In 1921, she obtained a scholarship enabling her to go to Rome to pursue her studies at the Academy of Fine Arts, (at the same time, painter Lucian Grigorescu was studying there). It was during this stay in the Italian capital that she met French engraver-medalist André Lavrillier, winner of the Prix de Rome in 1914, and boarder at the Villa Medici. He took her to Paris, and introduced her to sculptor Antoine Bourdelle.

After being awarded the Grand Prize at the Academy of Fine Arts in 1922, Cossaceanu left Rome to settle in Paris, where she attended the workshop of her compatriot Constantin Brâncuşi while continuing her studies at the Académie de la Grande Chaumière, in Antoine Bourdelle's studio, where she met Germaine Richier and Alberto Giacometti. Bourdelle took her as a collaborator in his workshop at impasse du Maine. He asked her to recreate in larger scale some of his works, as, for example, his Sapho; For these figurative works she used wax, earth, plaster, bronze or stone. She continued to work with him until his death in 1929. She participated in various Salons and exhibitions, such as the Salon d'Automne or the Salon des Tuileries and produced pieces for the French state. She was commissioned to create a high relief for the International Exposition of Art and Technology in Modern Life (1937), for the Asian and Romanian pavilions. The high relief of the Daces (marble, 3m high) for which she received the diploma of honor is today in Bucharest.

Until 1977, at the request of the Monnaie de Paris, she made several medals
(the medal of the deputies of the National Assembly (France) in 1968 - the portraits of Romain Gary, Anna de Noailles, Giacometti, Jean Effel, among others).
In 1952, Bernheim-Jeune Gallery organized a retrospective exhibition of her work, and the Museum of Modern Art of the city of Paris acquired The great torso of Woman.

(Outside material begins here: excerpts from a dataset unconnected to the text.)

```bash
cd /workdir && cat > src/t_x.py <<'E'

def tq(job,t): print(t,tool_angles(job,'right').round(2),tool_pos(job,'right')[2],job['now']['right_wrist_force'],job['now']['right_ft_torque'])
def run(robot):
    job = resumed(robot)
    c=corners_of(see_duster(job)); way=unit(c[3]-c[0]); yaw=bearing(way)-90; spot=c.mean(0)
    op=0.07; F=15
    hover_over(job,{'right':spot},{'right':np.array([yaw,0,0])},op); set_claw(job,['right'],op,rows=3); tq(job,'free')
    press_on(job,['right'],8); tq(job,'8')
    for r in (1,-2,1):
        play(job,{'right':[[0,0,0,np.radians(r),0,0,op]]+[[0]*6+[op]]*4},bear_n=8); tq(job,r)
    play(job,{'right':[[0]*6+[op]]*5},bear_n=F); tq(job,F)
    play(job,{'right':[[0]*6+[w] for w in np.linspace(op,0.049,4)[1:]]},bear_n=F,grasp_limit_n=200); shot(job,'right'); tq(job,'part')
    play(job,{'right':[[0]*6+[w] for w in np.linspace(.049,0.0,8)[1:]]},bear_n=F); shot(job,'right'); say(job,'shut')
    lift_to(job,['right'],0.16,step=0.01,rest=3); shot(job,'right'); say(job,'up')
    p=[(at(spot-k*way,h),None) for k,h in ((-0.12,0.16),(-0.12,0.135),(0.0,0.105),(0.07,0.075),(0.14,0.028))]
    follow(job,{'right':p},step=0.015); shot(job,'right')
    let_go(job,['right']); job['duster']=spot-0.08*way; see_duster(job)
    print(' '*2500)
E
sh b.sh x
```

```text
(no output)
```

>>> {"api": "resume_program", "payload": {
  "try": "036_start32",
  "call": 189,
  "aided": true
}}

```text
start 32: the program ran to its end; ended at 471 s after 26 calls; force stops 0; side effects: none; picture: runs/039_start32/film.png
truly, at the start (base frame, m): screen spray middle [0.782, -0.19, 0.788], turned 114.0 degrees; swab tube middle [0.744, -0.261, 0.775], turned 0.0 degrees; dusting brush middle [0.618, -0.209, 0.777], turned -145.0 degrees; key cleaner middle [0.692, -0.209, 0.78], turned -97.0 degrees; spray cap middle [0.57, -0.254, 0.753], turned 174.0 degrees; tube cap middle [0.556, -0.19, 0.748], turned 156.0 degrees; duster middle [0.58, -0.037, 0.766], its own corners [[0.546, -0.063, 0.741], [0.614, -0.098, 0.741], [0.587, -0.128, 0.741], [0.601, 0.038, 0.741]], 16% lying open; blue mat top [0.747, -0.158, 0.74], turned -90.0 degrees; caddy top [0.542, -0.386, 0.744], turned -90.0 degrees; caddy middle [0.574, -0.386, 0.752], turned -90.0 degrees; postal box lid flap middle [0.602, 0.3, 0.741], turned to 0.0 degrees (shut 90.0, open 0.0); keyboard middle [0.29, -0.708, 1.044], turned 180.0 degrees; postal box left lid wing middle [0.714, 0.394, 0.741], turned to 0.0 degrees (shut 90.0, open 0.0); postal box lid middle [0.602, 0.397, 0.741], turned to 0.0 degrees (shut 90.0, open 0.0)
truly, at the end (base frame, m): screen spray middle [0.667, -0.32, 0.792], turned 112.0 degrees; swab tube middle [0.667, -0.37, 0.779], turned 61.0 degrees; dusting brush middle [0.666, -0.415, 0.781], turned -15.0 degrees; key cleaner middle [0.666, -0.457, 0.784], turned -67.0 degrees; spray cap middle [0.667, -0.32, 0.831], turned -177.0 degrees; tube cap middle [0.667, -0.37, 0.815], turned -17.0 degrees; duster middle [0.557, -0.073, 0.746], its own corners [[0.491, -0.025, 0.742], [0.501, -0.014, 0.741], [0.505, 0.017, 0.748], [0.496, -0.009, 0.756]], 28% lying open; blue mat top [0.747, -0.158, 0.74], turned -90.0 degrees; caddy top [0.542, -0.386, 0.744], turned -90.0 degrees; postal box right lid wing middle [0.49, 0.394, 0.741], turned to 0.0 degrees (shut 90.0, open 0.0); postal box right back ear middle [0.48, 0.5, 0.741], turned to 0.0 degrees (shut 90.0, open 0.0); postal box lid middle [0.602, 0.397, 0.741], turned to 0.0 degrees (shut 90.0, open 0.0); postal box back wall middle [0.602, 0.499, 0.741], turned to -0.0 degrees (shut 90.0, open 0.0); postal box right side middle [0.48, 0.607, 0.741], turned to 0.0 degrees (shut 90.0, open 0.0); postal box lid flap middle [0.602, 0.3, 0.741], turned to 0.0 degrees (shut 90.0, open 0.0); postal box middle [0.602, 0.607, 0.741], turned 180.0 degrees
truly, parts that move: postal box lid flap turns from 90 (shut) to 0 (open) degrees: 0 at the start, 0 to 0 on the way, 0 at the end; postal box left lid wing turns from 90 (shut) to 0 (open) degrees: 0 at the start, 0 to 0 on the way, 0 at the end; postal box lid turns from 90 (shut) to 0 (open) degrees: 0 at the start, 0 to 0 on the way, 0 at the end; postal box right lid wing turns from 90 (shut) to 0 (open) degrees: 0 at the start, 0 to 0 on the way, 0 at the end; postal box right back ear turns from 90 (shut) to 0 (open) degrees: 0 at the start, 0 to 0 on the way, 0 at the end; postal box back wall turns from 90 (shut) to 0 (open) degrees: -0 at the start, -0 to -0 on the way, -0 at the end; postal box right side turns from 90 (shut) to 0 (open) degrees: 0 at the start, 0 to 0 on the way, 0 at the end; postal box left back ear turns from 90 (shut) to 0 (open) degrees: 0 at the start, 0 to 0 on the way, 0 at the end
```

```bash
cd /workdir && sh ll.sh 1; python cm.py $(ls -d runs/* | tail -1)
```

In 1970, for the fortieth anniversary of the death of her master, she created from memory a portrait of Antoine Bourdelle.

In 1929, Cossaceanu married André Lavrillier, with whom she had three children, including photographer Carol-Marc Lavrillier. Margaret Cossaceanu died in Paris on September 22, 1980, at the age of 87.

In 1993, the Galerie Vallois in Paris organized a retrospective show of her work.

== Works and collections (selection) ==
- Pieta, (1923), Musée des Années Trente
- Walkyrie, (1923) used for the Constantinesco (automobile).

- Portrait of Constantin I. Diamandy, Romanian diplomat, (1927)
- Bust André Lavrillier, (1927), Musée national d'art moderne, Pompidou center

- Grand portrait de femme, (1930)
- Statue of Tudor Vladimirescu in Craiova, (1937)

- High relief Daces, (1937) for the Romanian pavillon at the International Exposition of Art and Technology in Modern Life 1937, today in Bucharest
- Bas-relief, Faculté de pharmacie de Paris, (1936-1940)
- Marble Head of Rhodia Bourdelle, (1943), Musée Rolin, Autun
- Bust of Jean Charcot, (1943), Musée national de la Marine, Paris
- Portrait of George Enescu, (1956), Musée de la Philharmonie de Paris
- Head of a young girl, Saint-Brieuc Museum of Art and History
- Monumental, Musée des Années Trente, Boulogne Billancourt
- Woman Torso, (1955), Musée d'Art Moderne de la Ville de Paris.